Размышления прерывает очередной псих. Он спрашивает: «Parlez vous francais?» После ответа «Уи, ан пе…» начинается разговор на трёх языках и четырёх руках. Психа зовут Паскаль, и он тоже поэт, к тому
– Первый раз вижу такое в России, – сообщает он. – А у нас в Париже бывают целые ярмарки. В определённые дни на площади собираются известные поэты с вот такими точно чемоданчиками и продают свои книжки.
– Известные… – задумчиво киваю я.
– Ну, ты понимаешь! – Он показывает на мою английскую книжку, очевидно, принимая её за показатель «международного уровня». – Когда приходит слава и бабки, многим надоедают все эти безликие публикации. Вот они и выходят на улицы, с маленькими самодельными книжками… У тебя какой тираж?
– У русской 250, у английской 150.
Я хочу ещё сказать, что макеты сохранены у Марека в Чикаго и что можно допечатать. Но Паскаль понимает меня по-своему:
– Правильно! У наших знаменитых поэтов тоже особый шик – книжки, выпущенные очень маленьким тиражом. Бывают даже по одному экземпляру, совершенно неповторимые такие штуки.
А ведь он прав, понимаю я. Возможность неограниченного копирования приведёт к тому, что ценить будут некопируемое – ручная работа, натуральный обмен, живое общение… Отрикошетит ли эта идея обратно в Интернет? Что-нибудь вроде веб-страницы, позволяющей сгрузить лишь ограниченное число копий?
– Странно, что у вас таких литературных ярмарок нет, – продолжает Паскаль. – Вы же вроде очень литературная страна.

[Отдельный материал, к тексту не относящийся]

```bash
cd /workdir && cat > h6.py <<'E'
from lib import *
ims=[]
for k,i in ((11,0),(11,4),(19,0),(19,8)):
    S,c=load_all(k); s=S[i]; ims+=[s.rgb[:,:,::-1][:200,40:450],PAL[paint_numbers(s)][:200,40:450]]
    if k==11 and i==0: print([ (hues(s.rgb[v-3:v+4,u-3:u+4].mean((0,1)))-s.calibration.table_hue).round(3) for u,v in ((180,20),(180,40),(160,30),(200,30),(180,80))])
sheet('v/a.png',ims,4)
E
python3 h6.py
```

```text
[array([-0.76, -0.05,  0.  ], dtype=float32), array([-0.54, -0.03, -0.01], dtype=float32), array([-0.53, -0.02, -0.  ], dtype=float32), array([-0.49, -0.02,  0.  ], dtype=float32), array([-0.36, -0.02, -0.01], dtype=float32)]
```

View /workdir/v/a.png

– Сам не понимаю, – поддакиваю я. – Вообще-то меня здесь не было какое-то время. Международное поэтическое турне, все дела. Только что вернулся, гляжу – и вправду нет никого. Может, из-за выборов? Коммунисты там, беспорядки, милиция…

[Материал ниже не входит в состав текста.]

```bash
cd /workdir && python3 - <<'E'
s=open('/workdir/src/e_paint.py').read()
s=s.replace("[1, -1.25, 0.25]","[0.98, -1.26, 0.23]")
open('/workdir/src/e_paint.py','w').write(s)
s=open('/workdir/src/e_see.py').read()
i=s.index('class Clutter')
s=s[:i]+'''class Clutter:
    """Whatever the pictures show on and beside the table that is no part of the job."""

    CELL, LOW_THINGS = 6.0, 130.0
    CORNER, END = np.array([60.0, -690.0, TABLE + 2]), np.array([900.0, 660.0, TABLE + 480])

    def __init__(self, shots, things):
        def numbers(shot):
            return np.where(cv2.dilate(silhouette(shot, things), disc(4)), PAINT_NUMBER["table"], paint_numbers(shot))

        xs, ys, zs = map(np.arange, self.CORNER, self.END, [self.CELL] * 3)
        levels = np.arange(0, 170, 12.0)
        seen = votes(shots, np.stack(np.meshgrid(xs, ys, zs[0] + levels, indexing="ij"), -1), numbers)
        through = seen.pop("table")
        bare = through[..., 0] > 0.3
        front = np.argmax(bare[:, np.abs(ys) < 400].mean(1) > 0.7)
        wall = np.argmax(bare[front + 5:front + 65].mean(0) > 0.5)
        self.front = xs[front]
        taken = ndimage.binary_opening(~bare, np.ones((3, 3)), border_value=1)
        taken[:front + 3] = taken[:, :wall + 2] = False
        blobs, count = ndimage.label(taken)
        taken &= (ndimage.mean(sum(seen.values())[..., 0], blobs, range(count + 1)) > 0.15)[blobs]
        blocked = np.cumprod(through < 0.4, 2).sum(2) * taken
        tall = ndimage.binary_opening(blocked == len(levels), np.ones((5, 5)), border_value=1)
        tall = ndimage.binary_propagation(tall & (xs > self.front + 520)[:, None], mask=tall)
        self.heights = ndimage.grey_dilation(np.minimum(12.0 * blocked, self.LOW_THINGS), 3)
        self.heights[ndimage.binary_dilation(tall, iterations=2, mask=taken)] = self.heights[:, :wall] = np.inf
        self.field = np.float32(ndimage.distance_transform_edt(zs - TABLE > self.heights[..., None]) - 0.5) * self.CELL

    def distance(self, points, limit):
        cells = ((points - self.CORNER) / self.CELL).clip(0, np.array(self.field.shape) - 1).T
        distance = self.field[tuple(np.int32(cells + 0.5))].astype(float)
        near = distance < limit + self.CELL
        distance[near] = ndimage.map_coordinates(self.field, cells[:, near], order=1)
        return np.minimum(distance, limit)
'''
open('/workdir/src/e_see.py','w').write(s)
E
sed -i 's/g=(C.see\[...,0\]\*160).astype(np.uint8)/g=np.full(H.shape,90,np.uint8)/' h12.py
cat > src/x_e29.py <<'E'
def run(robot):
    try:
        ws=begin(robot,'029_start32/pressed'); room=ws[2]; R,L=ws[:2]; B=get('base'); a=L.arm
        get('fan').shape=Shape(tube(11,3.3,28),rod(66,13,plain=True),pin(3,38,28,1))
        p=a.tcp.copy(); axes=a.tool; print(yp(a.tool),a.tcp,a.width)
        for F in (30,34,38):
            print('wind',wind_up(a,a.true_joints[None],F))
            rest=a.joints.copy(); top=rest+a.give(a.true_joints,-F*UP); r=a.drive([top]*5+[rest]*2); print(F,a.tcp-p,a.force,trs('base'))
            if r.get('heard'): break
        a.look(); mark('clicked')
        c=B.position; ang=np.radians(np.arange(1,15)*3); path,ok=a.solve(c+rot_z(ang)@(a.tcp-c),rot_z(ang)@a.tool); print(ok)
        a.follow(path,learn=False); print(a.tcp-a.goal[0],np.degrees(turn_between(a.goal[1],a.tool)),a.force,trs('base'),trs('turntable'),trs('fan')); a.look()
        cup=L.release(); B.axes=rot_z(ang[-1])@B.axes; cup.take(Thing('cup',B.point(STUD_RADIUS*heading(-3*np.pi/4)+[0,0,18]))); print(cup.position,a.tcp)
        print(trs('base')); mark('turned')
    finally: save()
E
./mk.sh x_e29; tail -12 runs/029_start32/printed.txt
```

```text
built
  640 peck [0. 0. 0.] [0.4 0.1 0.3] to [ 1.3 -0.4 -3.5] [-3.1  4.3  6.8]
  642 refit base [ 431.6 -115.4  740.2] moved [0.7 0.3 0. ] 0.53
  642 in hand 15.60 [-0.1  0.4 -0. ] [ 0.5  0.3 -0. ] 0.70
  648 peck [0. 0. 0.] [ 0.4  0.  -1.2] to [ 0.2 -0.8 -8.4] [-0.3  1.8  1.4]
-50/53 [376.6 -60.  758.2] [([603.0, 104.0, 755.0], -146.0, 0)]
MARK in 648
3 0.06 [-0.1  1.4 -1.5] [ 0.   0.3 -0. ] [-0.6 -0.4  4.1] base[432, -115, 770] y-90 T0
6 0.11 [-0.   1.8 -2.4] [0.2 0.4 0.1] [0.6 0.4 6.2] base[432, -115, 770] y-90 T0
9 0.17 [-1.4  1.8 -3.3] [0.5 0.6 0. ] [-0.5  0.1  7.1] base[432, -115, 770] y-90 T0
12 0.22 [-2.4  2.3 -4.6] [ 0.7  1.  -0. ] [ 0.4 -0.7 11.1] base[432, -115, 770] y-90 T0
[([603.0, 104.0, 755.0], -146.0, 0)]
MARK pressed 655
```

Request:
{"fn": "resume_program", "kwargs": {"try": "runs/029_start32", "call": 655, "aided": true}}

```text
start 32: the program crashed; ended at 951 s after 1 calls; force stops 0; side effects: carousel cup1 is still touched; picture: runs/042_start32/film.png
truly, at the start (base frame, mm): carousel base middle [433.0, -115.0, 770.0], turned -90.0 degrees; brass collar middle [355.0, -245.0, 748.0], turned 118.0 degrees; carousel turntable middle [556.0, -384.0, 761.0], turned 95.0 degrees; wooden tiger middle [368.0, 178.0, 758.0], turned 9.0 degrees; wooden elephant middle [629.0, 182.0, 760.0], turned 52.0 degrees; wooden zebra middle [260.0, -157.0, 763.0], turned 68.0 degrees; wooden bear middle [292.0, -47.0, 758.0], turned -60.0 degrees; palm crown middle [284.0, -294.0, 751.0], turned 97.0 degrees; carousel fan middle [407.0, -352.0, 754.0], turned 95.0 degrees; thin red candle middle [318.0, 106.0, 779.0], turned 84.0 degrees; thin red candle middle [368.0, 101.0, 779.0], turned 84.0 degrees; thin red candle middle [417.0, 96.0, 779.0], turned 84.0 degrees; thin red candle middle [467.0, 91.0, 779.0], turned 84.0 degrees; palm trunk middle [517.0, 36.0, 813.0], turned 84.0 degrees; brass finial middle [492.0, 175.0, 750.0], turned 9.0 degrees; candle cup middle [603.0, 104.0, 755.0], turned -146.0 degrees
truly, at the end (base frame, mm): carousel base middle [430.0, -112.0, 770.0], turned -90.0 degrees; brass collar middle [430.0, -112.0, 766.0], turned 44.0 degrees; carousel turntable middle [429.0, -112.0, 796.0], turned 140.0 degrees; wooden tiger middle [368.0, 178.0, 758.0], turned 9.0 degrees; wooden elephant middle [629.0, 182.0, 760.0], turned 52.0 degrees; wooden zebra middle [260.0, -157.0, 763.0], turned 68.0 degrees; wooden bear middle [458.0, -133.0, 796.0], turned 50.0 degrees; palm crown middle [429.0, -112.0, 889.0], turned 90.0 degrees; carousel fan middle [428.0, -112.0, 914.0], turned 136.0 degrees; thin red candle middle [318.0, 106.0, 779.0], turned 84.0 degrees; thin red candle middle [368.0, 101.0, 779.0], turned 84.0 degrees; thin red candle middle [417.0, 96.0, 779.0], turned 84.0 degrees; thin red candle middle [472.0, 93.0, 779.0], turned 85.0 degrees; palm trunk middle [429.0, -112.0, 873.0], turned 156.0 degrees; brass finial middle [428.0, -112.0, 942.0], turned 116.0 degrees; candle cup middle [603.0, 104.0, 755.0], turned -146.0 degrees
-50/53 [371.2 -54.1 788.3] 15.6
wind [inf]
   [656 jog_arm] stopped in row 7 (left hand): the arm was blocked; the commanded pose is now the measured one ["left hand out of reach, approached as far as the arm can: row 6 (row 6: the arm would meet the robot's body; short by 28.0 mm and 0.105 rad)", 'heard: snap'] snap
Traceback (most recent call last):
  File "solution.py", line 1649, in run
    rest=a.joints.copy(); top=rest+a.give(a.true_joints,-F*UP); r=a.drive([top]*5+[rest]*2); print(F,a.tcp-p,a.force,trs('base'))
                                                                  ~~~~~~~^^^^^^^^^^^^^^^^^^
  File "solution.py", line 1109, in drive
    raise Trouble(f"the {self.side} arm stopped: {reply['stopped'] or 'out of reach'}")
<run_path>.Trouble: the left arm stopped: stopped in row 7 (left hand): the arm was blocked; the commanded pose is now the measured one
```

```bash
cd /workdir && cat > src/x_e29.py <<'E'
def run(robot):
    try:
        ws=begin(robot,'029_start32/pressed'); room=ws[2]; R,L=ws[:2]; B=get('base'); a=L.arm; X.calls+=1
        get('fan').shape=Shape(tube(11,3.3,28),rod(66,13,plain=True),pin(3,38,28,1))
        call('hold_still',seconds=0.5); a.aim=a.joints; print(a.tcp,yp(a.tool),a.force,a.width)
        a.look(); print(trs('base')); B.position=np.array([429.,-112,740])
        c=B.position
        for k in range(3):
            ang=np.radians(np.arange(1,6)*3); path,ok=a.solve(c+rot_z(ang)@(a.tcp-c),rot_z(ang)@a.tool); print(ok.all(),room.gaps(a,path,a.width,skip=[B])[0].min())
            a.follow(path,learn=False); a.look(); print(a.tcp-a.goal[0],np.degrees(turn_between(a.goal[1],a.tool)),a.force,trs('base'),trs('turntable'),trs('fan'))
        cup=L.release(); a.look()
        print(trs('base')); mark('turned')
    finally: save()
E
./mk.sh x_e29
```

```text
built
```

После его ухода перевариваю услышанное. Ну, про известность мою он загнул. Одно верно: деньги у меня ещё есть, и сижу я на Невском не из соображений коммерции. Так зачем же?
# # #
«Культурным шоком» обычно называют то, что переживает человек, впервые оказавшийся за рубежом. Но гораздо сильнее «обратный культурный шок» – когда ты вернулся. Столкновение с чужим миром шокирует не так мощно, как столкновение с давно знакомыми людьми и вещами, которые вдруг стали чужими.
Дело даже не в том, что все приятели, в прошлом полные раздолбаи, успели заделаться крутыми бизнесменами. И не в том, что обе любимые девушки, с которыми я поругался перед отъездом, успели к моему возвращению выйти замуж (за разных людей). Я и не надеялся, что на время моего отсутствия все знакомые замрут, как морские фигуры из детской игры «Море волнуется раз…».
Шок был в другом. Они действительно оказались морскими фигурами – но в тех плоскостях, которые мог заметить лишь человек, на время вышедший из игры. Все они, очень разные люди, как-то одновременно, на общей волне завели себе видеомагнитофоны, и на полках у них стояли одни и те же фильмы. Теперь они все потихоньку обзаводились мобилами, но никому не приходило в голову поставить автоответчик на обычный домашний телефон. А у американцев автоответчик есть в каждом доме. Совсем другая свобода: никто тебя не дёргает звонком в кармане, спокойно слушаешь вечером все записи и отвечаешь только тому, кому хочется.